DNA Replication, Part III: How It Is Done

In 1957, Arthur Kornberg made a really interesting discovery. He showed that DNA can be replicated outside of a cell, in a laboratory test tube. Kornberg wasn’t much interested in which model of replication was right. Instead, he was interested in specifically how replication occurred. Watson and Crick had suggested that the replication of DNA may not actually require an enzyme. If you could somehow unzip DNA, they thought that new DNA might just self-assemble, because the complimentary base-pairing would bring in all the appropriate nucleotides. Kornberg thought, though, that there must be some enzyme involved. He set out to figure out what that enzyme was.

What Kornberg did was some old-fashioned tedious work. He thought that there must be some enzyme, so he started looking at all the candidate proteins in bacteria cells, and seeing if any of these synthesize DNA. He would essentially create culture media where he would put three things: some single-stranded DNA that should serve as a template for making new DNA, some of the nucleotides that the DNA had to be made of, and some candidate enzymes from bacteria cells. He then would see if DNA is synthesized. He did this over and over, with all sorts of candidate enzymes.

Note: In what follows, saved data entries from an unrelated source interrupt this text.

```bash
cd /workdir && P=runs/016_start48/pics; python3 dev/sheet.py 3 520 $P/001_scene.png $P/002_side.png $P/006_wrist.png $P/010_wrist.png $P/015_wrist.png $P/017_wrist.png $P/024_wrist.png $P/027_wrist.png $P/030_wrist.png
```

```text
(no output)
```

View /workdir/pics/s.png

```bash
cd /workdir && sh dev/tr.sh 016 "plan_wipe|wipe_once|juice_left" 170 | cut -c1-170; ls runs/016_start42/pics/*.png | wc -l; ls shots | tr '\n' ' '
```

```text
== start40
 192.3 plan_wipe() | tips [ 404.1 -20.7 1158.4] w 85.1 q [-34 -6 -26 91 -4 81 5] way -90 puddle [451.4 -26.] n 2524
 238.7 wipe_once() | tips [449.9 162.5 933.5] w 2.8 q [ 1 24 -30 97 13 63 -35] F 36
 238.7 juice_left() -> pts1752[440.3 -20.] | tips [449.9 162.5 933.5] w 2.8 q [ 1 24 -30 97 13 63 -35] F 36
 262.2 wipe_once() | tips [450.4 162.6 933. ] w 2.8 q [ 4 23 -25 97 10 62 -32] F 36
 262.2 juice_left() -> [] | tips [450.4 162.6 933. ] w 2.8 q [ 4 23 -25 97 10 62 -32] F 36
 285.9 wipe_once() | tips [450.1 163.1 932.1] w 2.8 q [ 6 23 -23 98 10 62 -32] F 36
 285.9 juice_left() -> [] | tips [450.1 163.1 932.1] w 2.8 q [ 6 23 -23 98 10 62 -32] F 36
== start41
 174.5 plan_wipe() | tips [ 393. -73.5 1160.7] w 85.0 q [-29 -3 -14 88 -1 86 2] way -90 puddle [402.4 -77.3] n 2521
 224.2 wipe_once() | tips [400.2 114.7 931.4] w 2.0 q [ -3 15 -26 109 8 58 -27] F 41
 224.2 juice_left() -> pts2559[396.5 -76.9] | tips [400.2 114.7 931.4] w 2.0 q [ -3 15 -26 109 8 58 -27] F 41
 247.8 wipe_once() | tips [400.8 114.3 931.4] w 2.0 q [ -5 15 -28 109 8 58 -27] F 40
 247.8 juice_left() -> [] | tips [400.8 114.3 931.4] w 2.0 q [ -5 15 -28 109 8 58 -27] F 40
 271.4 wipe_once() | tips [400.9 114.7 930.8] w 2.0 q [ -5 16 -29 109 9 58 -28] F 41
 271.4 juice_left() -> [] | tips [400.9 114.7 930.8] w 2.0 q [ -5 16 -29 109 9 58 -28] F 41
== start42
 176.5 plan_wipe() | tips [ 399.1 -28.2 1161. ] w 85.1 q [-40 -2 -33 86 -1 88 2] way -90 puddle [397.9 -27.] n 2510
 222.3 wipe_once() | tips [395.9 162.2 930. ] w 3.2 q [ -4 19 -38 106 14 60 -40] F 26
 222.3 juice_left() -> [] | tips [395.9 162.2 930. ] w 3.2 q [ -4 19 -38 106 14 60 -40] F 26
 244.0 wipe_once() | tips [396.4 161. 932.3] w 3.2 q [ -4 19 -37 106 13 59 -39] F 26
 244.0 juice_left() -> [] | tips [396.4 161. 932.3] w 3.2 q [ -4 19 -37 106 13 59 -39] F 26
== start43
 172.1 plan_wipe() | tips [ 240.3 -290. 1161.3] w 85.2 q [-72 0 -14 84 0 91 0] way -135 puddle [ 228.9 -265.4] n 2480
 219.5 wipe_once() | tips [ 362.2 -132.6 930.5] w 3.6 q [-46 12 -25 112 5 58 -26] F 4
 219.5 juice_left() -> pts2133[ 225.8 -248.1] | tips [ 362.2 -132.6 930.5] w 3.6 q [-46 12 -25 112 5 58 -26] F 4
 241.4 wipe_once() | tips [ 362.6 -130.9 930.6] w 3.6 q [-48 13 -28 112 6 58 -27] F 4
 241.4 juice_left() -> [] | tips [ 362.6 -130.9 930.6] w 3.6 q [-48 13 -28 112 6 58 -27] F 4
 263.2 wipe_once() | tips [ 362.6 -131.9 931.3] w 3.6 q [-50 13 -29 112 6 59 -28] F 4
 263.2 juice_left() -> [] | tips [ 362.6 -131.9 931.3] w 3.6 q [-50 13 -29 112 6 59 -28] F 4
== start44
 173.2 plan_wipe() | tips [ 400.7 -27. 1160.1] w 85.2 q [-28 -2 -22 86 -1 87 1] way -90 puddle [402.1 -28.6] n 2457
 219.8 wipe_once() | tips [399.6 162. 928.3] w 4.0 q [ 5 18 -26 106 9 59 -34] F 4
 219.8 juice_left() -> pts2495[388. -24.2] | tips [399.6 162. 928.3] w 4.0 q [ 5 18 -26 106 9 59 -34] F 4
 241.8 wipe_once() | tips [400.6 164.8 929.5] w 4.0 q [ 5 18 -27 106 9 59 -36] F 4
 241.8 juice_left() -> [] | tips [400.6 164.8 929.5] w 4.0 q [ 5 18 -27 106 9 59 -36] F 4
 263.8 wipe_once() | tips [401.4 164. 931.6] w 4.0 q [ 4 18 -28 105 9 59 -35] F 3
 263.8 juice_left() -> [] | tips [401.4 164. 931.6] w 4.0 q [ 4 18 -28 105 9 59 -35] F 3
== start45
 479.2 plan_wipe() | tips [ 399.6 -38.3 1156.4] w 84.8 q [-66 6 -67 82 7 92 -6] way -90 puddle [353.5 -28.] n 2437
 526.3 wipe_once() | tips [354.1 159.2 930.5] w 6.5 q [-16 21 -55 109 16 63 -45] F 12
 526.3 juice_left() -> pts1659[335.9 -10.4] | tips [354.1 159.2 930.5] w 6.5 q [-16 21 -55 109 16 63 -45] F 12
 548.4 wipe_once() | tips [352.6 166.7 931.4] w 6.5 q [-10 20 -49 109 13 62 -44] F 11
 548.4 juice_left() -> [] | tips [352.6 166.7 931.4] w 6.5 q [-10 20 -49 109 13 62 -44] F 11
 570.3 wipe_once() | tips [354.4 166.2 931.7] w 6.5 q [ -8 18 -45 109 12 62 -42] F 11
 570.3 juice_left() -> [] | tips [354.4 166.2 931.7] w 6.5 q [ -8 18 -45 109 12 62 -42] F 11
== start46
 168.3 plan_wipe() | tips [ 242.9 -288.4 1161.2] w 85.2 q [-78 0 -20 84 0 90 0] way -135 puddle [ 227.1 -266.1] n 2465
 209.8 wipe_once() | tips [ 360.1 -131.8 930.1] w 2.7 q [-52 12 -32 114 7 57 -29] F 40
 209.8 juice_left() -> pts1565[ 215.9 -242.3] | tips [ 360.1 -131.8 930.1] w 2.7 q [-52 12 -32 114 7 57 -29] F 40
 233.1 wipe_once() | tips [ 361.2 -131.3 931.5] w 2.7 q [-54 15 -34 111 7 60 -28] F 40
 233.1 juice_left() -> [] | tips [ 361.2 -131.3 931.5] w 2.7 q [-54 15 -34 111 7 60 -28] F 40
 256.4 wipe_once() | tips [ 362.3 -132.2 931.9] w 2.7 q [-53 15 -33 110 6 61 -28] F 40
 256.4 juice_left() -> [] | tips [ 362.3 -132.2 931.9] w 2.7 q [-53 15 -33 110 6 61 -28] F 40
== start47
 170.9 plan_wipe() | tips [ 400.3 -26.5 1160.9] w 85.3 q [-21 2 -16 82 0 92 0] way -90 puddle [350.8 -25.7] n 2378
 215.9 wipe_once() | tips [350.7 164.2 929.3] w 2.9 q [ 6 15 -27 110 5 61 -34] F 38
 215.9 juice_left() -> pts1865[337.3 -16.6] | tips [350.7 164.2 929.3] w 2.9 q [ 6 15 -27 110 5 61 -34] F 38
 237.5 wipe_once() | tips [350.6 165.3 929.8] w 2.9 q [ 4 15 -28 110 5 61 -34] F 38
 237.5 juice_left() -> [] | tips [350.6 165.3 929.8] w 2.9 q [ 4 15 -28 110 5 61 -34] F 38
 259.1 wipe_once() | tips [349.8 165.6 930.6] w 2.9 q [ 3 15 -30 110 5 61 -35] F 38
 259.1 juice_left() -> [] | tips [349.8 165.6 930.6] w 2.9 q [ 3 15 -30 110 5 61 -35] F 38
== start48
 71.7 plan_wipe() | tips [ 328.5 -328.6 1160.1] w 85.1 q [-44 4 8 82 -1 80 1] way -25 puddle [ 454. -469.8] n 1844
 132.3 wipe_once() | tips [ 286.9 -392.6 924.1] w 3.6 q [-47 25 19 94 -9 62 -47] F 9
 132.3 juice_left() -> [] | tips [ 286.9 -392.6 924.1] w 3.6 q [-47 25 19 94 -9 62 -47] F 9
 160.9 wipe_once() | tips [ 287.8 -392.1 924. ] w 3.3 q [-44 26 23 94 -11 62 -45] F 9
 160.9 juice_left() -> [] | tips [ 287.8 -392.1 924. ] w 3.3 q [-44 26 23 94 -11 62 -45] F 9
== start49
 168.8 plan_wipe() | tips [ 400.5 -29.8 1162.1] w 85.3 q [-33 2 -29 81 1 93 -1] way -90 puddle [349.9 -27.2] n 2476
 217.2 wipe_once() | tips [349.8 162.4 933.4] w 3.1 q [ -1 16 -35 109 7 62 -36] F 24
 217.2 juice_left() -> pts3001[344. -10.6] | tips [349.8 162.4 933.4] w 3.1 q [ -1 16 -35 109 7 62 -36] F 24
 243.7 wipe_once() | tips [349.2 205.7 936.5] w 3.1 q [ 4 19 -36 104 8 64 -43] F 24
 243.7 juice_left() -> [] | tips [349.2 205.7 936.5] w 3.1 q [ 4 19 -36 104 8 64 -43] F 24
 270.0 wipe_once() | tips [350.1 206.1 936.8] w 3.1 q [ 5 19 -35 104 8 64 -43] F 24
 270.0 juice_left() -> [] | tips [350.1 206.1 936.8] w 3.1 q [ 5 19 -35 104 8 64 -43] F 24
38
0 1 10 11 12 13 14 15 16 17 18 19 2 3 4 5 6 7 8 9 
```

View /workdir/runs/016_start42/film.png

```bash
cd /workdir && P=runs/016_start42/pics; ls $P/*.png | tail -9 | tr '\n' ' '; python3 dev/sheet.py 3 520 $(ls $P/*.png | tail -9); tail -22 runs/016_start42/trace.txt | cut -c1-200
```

He did find one, actually. He found an enzyme that he named DNA polymerase. When he put this enzyme into the mix, he would get the synthesis of a new complimentary strand on the old existing strand that he added.

This was really an important discovery. This really opened up the modern era of molecular biology. The discovery of DNA polymerase kick started a 50-year long (and still continuing today) study of how DNA replicates, and specifically how DNA polymerase does its job. This is often how science works. There is an initial discovery, and then generations of scientists come along and fill in the details.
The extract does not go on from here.